Als «Heimsuchung» benennt die israelische Sportpresse mittlerweile den FCB, als «Tragödie» bezeichnet der Fan Adam Polo die erneute Begegnung mit der «Nemesis» vom Rhein, und Trainer Jokanovic sagte nach der ernüchternden Hauptprobe zu den israelischen Journalisten in den leeren Gängen des Netanya-Stadions, was man als Trainer in so einer Situation eben sagen kann: Sein Team sei noch nicht eingespielt, vor dem Tor treffe man die falschen Entscheidungen, Fehler werden hart bestraft – «und im nächsten Spiel noch härter».
Ein Auswärtstor müsse fallen in Basel, zwingend – aber Maccabi habe die Qualität dazu.

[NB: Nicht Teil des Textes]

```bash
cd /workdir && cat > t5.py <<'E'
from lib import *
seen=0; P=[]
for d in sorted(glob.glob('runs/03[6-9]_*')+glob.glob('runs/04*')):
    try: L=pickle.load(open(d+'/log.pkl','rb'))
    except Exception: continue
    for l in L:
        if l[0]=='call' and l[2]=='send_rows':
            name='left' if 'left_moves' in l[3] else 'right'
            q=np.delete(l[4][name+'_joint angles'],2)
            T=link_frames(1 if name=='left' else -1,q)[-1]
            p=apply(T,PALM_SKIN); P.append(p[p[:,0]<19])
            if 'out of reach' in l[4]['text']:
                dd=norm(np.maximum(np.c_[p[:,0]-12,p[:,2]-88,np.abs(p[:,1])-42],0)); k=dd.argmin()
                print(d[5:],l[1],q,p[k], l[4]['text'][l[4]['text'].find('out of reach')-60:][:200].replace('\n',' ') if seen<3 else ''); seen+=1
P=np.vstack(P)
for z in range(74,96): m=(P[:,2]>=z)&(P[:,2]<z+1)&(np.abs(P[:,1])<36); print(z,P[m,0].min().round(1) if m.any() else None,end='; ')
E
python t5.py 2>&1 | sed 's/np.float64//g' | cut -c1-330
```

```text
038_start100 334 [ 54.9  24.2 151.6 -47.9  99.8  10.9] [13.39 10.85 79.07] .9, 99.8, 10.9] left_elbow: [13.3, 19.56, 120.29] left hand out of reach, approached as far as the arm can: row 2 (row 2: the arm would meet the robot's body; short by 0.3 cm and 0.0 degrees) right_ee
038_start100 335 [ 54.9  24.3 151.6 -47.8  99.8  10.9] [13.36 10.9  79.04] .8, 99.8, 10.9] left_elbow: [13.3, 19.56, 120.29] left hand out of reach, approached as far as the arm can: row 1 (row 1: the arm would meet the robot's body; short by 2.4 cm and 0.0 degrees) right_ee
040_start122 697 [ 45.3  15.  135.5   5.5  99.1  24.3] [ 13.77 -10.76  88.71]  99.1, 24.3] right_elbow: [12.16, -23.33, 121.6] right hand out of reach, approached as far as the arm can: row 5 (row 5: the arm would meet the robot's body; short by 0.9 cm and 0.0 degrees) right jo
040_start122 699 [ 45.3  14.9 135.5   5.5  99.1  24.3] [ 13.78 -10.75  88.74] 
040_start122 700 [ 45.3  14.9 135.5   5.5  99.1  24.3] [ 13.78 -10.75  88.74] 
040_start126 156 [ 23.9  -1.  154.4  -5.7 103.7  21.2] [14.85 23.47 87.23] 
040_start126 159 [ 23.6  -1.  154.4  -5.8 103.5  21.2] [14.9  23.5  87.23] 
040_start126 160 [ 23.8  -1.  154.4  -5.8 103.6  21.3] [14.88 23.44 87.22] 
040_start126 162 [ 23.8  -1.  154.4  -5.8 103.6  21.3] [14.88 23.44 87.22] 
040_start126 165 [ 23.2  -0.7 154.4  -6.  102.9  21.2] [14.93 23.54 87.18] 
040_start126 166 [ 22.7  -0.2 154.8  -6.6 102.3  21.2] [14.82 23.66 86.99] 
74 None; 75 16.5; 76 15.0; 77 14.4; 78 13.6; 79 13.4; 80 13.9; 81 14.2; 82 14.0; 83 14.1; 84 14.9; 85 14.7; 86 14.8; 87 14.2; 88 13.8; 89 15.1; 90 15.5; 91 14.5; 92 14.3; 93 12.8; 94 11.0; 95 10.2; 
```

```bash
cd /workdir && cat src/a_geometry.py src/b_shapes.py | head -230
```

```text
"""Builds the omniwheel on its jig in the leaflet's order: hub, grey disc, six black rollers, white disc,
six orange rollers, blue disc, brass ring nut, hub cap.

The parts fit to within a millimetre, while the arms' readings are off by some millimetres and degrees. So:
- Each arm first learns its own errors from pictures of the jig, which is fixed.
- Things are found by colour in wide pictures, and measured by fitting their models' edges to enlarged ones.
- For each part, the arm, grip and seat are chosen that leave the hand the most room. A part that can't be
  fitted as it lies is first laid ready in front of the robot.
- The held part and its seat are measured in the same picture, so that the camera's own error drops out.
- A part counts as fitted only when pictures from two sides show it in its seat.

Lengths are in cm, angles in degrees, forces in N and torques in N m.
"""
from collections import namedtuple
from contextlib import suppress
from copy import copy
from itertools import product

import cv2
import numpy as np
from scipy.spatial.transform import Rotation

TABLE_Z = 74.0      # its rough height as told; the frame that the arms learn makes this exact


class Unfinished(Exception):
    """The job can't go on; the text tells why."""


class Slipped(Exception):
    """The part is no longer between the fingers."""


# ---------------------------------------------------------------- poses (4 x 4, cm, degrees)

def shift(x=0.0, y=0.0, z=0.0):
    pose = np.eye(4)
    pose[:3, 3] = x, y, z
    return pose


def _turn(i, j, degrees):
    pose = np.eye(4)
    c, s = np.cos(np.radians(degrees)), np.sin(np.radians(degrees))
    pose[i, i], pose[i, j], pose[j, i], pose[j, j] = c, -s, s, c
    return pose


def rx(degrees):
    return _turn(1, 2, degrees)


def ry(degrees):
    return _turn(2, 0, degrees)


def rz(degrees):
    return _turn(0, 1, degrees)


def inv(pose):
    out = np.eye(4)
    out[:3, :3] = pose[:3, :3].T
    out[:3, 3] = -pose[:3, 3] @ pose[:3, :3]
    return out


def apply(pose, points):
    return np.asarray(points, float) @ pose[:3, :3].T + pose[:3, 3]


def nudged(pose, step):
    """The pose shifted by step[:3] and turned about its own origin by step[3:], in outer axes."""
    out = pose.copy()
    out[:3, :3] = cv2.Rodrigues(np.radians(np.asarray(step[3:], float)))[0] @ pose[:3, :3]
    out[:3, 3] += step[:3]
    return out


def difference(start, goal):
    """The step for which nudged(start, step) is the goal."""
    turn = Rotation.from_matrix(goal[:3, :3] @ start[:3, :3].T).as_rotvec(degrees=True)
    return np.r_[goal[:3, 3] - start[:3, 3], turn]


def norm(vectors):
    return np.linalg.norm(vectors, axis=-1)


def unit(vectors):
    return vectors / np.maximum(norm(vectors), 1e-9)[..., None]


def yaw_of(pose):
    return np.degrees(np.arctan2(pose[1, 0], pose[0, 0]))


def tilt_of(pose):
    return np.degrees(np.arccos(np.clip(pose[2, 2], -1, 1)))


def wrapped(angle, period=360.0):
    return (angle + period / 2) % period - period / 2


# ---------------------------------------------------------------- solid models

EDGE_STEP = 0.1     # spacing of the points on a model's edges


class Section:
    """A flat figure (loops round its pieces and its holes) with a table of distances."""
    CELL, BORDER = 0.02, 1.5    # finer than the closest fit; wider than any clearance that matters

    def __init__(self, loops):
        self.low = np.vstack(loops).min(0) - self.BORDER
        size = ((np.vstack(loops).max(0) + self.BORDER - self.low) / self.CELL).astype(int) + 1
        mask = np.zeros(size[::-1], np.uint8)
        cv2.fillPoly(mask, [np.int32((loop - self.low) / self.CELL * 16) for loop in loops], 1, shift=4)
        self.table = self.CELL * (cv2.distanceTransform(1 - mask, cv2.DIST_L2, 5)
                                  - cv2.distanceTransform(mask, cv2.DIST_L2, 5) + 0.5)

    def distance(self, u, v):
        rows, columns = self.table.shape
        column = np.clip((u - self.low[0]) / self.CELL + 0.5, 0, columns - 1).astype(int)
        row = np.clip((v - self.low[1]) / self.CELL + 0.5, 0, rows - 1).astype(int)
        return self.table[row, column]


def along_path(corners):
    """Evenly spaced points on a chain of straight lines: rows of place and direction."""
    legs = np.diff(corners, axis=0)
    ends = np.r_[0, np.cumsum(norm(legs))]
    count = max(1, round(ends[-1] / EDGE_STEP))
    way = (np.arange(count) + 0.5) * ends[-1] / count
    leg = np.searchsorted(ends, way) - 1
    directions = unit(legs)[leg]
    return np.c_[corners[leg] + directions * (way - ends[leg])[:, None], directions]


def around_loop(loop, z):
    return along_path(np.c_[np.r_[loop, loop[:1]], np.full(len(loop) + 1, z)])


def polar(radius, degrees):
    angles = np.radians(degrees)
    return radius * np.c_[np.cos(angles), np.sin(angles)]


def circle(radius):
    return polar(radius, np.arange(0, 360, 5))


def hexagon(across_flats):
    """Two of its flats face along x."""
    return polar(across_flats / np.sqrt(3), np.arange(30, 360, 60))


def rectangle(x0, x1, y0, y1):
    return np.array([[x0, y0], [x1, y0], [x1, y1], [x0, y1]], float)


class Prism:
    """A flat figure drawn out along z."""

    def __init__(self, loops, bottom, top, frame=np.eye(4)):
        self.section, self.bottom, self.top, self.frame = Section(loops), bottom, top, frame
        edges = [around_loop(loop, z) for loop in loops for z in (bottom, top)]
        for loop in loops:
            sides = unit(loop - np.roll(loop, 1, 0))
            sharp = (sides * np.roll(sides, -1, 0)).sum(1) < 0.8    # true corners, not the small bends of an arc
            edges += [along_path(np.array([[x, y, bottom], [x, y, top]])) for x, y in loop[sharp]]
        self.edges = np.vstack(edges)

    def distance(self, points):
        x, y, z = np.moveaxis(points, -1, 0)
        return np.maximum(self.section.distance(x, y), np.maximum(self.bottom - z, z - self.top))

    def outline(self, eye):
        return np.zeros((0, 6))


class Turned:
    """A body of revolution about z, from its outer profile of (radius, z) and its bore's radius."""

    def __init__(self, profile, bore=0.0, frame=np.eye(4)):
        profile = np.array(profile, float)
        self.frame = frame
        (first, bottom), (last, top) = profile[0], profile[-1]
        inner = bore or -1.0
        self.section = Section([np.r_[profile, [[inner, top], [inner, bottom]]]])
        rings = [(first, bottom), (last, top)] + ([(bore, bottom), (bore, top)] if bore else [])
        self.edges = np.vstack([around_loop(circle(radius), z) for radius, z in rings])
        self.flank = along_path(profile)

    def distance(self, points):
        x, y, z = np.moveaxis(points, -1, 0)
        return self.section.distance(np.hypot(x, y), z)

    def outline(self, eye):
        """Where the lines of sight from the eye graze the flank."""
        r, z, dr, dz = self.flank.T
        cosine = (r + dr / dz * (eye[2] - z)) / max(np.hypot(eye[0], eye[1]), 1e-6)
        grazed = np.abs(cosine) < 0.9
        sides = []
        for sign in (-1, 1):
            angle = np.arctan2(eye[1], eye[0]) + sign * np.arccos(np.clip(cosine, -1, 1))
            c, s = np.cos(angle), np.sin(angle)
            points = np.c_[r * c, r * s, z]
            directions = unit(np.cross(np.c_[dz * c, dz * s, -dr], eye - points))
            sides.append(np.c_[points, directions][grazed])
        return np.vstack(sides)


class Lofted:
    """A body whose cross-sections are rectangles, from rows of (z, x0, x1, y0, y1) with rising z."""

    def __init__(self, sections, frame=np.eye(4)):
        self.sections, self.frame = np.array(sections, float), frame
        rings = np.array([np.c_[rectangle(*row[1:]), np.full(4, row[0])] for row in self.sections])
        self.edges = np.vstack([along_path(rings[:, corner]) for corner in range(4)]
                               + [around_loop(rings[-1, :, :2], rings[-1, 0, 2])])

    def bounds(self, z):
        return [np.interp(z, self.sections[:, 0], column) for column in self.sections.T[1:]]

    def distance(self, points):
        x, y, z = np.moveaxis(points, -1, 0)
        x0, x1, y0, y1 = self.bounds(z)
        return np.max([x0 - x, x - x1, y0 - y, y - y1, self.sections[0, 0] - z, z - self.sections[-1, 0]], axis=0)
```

Kein Auftritt, der Hoffnung macht
Er kann nur einen gemeint haben: Eran Zahavi. Als dieser anlief, um sein Team im Elfmeterschiessen in Führung zu bringen, schoss er scharf, aber unplatziert in die Mitte, der Torwart hielt und begann bereits zu jubeln, aber der Schiedsrichter pfiff ihn zurück: zu früh bewegt. Zahavi konnte noch einmal anlaufen, zielte diesmal tief in die rechte Ecke. Der Torwart hielt erneut.
Ironi Kirjat Shmona trug mit dem Endresultat 7:6 den Supercup-Pokal davon, Zahavi und sein Team liessen die Köpfe hängen. Kein Sieg und kein Auftritt, der Hoffnung macht, dafür 120 Minuten und Krämpfe in den Beinen.
Und vier Tage später wartet Basel.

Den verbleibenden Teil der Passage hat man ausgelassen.